The earliest occurrence of “slumgullion” recorded in the Oxford English Dictionary is from Mark Twain’s “Roughing It” in 1872 (”He poured for us a beverage which he called ‘Slumgullion’”), which Twain used in the then-current sense of “a weak or inferior drink.” In the 1880s, “slumgullion” was apparently also used to mean the watery refuse from processing whale blubber as well as the muddy sludge created by mining operations. The earliest use of the “stew” sense of “slumgullion” yet found dates to 1902 (Jack London, “Daughter of Snows”: “‘What do you happen to call it?’ ‘Slumgullion,’ she responded curtly, and thereafter the meal went on in silence”), and, given the earlier meanings of the word, that must have been seriously nasty stew.

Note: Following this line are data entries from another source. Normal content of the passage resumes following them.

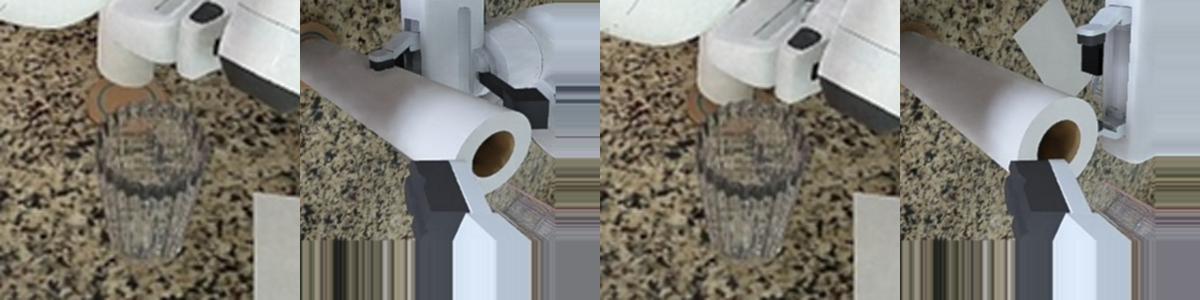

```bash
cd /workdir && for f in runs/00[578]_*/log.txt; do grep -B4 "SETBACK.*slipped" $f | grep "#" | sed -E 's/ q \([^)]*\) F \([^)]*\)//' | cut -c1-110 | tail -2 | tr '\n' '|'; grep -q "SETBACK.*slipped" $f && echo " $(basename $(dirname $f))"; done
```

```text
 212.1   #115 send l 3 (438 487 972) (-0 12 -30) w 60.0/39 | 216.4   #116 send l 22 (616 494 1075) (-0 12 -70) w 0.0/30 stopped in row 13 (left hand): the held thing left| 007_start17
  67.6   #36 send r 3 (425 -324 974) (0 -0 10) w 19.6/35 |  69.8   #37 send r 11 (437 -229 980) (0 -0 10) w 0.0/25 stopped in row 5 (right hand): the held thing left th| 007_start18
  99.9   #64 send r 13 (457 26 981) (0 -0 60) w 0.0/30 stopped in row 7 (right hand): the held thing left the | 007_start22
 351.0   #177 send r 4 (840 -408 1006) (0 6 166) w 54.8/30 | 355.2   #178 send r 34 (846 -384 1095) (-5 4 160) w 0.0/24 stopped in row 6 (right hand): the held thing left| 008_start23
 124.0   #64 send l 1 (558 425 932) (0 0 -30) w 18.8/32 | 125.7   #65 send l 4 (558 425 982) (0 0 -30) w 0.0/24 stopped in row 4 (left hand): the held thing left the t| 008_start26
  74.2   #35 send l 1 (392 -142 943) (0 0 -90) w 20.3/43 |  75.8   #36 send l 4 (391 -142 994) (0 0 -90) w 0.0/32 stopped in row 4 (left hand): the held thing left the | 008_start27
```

So the root sense of “slumgullion” appears to boil down to “unappetizing liquid concoction,” which probably isn’t fair the stew recipe that’s been in the family ever since the railway man that had been courting my great-grandma was allegedly pushed down the well on the family property outside Hundred, West Virginia.
As family legend tells it, this was first cooked up my a hobo that her father had bumped into after the War (the Civil War) and had befriended. Every time I eat it, it fairly takes me away to another time and place. I wonder if it’ll do the same for you.
5 pork chops
5 large onions
3 green peppers
1 tin of tomatoes
3 garlic cloves
1/3 lb of white rice
Brown chops and salt & pepper. Add diced onions, thinly sliced garlic, chopped peppers, tomatoes and juice. Cover and simmer for approximately one hour. Add rice and simmer for 45 minutes.